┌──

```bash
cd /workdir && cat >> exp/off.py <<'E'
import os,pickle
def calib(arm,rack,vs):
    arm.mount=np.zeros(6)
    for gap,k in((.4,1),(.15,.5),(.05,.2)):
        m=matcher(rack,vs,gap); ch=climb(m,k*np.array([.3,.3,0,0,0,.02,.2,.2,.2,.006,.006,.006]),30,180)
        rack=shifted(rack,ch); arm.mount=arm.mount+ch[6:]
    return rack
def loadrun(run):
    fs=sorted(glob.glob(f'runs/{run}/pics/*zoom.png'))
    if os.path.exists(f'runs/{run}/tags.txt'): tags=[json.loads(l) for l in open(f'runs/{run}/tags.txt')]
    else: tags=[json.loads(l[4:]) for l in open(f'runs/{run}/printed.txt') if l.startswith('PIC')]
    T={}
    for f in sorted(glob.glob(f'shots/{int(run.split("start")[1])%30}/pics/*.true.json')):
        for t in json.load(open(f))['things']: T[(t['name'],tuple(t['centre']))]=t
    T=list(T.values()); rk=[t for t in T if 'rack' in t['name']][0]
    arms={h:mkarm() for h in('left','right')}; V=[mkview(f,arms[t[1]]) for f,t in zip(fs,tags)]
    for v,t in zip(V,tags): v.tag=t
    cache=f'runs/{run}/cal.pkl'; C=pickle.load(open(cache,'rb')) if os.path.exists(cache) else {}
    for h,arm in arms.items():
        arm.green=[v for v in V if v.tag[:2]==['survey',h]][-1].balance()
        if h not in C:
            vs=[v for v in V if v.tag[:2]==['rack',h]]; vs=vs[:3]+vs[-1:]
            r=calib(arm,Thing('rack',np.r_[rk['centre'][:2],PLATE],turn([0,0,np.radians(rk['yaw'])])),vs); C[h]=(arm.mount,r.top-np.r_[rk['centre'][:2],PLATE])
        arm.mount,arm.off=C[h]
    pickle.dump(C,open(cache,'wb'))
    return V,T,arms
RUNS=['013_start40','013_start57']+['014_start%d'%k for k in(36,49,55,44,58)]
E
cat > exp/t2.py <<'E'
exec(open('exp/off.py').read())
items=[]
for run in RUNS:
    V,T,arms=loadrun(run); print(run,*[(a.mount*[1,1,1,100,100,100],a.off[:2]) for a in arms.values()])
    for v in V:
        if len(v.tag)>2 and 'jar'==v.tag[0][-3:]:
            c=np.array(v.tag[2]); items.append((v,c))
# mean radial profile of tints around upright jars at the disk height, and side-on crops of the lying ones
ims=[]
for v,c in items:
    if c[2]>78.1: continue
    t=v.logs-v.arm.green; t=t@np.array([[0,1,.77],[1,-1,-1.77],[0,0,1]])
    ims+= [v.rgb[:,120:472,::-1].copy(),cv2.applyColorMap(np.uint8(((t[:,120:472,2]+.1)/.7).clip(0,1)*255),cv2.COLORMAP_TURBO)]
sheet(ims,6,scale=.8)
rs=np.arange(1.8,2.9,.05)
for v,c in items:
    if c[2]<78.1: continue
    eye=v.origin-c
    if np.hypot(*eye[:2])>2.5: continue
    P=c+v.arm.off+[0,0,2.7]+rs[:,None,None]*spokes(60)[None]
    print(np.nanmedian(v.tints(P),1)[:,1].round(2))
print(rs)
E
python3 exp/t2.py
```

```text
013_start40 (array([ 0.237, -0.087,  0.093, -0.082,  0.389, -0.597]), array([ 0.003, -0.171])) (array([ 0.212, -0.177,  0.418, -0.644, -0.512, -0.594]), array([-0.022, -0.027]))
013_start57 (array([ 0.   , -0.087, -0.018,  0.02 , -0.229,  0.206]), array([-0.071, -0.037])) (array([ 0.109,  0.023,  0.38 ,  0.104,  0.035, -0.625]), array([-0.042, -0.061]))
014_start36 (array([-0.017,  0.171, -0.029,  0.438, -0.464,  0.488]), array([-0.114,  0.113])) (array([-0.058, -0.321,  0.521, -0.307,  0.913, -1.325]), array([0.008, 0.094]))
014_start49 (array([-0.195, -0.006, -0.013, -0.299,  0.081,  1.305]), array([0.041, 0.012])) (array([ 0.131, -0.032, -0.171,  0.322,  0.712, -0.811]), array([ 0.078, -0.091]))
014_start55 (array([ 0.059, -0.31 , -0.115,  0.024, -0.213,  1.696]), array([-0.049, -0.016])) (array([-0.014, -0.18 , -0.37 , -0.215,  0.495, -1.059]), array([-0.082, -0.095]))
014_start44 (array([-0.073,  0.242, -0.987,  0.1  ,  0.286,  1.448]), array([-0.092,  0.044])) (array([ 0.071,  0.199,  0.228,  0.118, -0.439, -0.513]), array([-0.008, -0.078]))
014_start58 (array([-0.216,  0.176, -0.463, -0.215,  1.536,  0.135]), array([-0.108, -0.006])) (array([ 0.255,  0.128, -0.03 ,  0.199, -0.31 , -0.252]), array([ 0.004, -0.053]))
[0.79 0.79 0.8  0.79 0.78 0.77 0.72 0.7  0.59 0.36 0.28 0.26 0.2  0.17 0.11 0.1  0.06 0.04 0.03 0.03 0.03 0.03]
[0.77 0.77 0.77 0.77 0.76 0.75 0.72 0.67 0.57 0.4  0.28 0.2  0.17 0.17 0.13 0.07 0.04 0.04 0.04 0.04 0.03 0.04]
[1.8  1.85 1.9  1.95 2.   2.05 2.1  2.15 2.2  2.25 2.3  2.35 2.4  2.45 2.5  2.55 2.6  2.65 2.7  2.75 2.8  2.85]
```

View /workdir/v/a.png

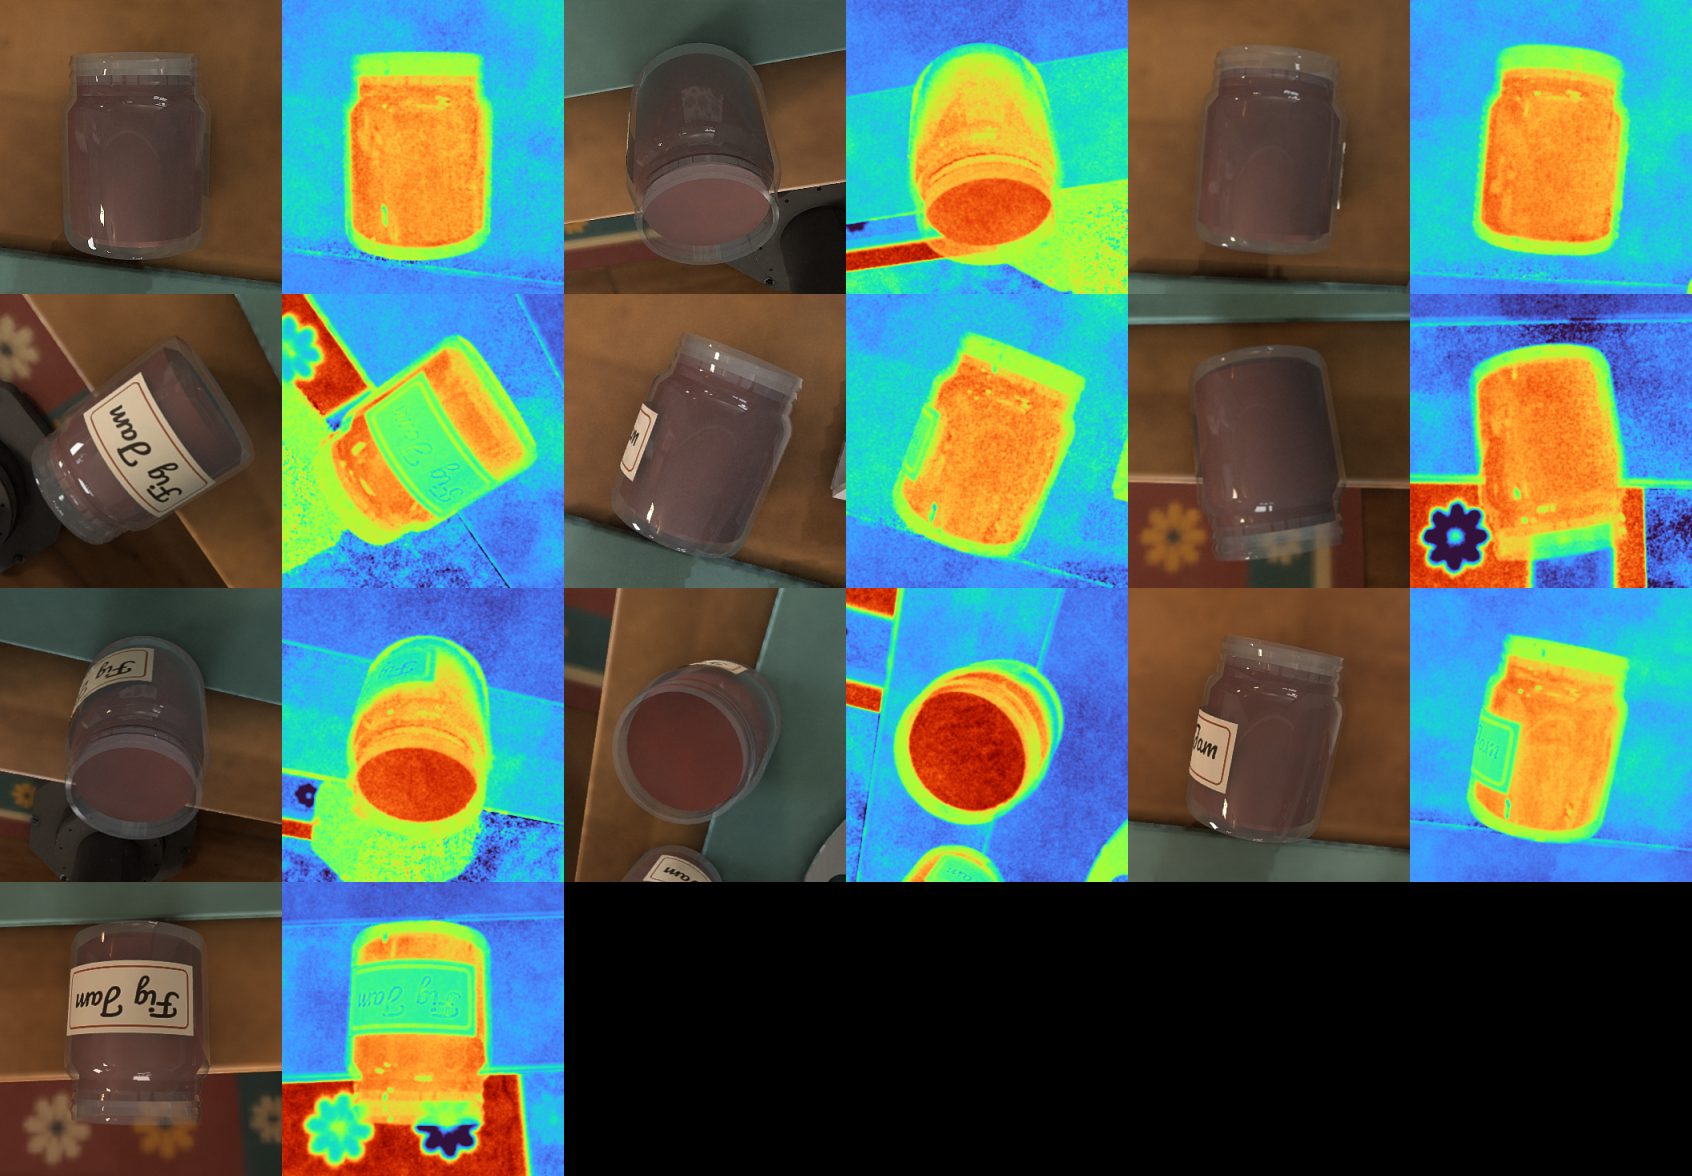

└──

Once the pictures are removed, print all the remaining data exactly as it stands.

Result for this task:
```bash
cd /workdir && cat >> exp/off.py <<'E'
import os,pickle
def calib(arm,rack,vs):
    arm.mount=np.zeros(6)
    for gap,k in((.4,1),(.15,.5),(.05,.2)):
        m=matcher(rack,vs,gap); ch=climb(m,k*np.array([.3,.3,0,0,0,.02,.2,.2,.2,.006,.006,.006]),30,180)
        rack=shifted(rack,ch); arm.mount=arm.mount+ch[6:]
    return rack
def loadrun(run):
    fs=sorted(glob.glob(f'runs/{run}/pics/*zoom.png'))
    if os.path.exists(f'runs/{run}/tags.txt'): tags=[json.loads(l) for l in open(f'runs/{run}/tags.txt')]
    else: tags=[json.loads(l[4:]) for l in open(f'runs/{run}/printed.txt') if l.startswith('PIC')]
    T={}
    for f in sorted(glob.glob(f'shots/{int(run.split("start")[1])%30}/pics/*.true.json')):
        for t in json.load(open(f))['things']: T[(t['name'],tuple(t['centre']))]=t
    T=list(T.values()); rk=[t for t in T if 'rack' in t['name']][0]
    arms={h:mkarm() for h in('left','right')}; V=[mkview(f,arms[t[1]]) for f,t in zip(fs,tags)]
    for v,t in zip(V,tags): v.tag=t
    cache=f'runs/{run}/cal.pkl'; C=pickle.load(open(cache,'rb')) if os.path.exists(cache) else {}
    for h,arm in arms.items():
        arm.green=[v for v in V if v.tag[:2]==['survey',h]][-1].balance()
        if h not in C:
            vs=[v for v in V if v.tag[:2]==['rack',h]]; vs=vs[:3]+vs[-1:]
            r=calib(arm,Thing('rack',np.r_[rk['centre'][:2],PLATE],turn([0,0,np.radians(rk['yaw'])])),vs); C[h]=(arm.mount,r.top-np.r_[rk['centre'][:2],PLATE])
        arm.mount,arm.off=C[h]
    pickle.dump(C,open(cache,'wb'))
    return V,T,arms
RUNS=['013_start40','013_start57']+['014_start%d'%k for k in(36,49,55,44,58)]
E
cat > exp/t2.py <<'E'
exec(open('exp/off.py').read())
items=[]
for run in RUNS:
    V,T,arms=loadrun(run); print(run,*[(a.mount*[1,1,1,100,100,100],a.off[:2]) for a in arms.values()])
    for v in V:
        if len(v.tag)>2 and 'jar'==v.tag[0][-3:]:
            c=np.array(v.tag[2]); items.append((v,c))
# mean radial profile of tints around upright jars at the disk height, and side-on crops of the lying ones
ims=[]
for v,c in items:
    if c[2]>78.1: continue
    t=v.logs-v.arm.green; t=t@np.array([[0,1,.77],[1,-1,-1.77],[0,0,1]])
    ims+= [v.rgb[:,120:472,::-1].copy(),cv2.applyColorMap(np.uint8(((t[:,120:472,2]+.1)/.7).clip(0,1)*255),cv2.COLORMAP_TURBO)]
sheet(ims,6,scale=.8)
rs=np.arange(1.8,2.9,.05)
for v,c in items:
    if c[2]<78.1: continue
    eye=v.origin-c
    if np.hypot(*eye[:2])>2.5: continue
    P=c+v.arm.off+[0,0,2.7]+rs[:,None,None]*spokes(60)[None]
    print(np.nanmedian(v.tints(P),1)[:,1].round(2))
print(rs)
E
python3 exp/t2.py
```

```text
013_start40 (array([ 0.237, -0.087,  0.093, -0.082,  0.389, -0.597]), array([ 0.003, -0.171])) (array([ 0.212, -0.177,  0.418, -0.644, -0.512, -0.594]), array([-0.022, -0.027]))
013_start57 (array([ 0.   , -0.087, -0.018,  0.02 , -0.229,  0.206]), array([-0.071, -0.037])) (array([ 0.109,  0.023,  0.38 ,  0.104,  0.035, -0.625]), array([-0.042, -0.061]))
014_start36 (array([-0.017,  0.171, -0.029,  0.438, -0.464,  0.488]), array([-0.114,  0.113])) (array([-0.058, -0.321,  0.521, -0.307,  0.913, -1.325]), array([0.008, 0.094]))
014_start49 (array([-0.195, -0.006, -0.013, -0.299,  0.081,  1.305]), array([0.041, 0.012])) (array([ 0.131, -0.032, -0.171,  0.322,  0.712, -0.811]), array([ 0.078, -0.091]))
014_start55 (array([ 0.059, -0.31 , -0.115,  0.024, -0.213,  1.696]), array([-0.049, -0.016])) (array([-0.014, -0.18 , -0.37 , -0.215,  0.495, -1.059]), array([-0.082, -0.095]))
014_start44 (array([-0.073,  0.242, -0.987,  0.1  ,  0.286,  1.448]), array([-0.092,  0.044])) (array([ 0.071,  0.199,  0.228,  0.118, -0.439, -0.513]), array([-0.008, -0.078]))
014_start58 (array([-0.216,  0.176, -0.463, -0.215,  1.536,  0.135]), array([-0.108, -0.006])) (array([ 0.255,  0.128, -0.03 ,  0.199, -0.31 , -0.252]), array([ 0.004, -0.053]))
[0.79 0.79 0.8  0.79 0.78 0.77 0.72 0.7  0.59 0.36 0.28 0.26 0.2  0.17 0.11 0.1  0.06 0.04 0.03 0.03 0.03 0.03]
[0.77 0.77 0.77 0.77 0.76 0.75 0.72 0.67 0.57 0.4  0.28 0.2  0.17 0.17 0.13 0.07 0.04 0.04 0.04 0.04 0.03 0.04]
[1.8  1.85 1.9  1.95 2.   2.05 2.1  2.15 2.2  2.25 2.3  2.35 2.4  2.45 2.5  2.55 2.6  2.65 2.7  2.75 2.8  2.85]
```

View /workdir/v/a.png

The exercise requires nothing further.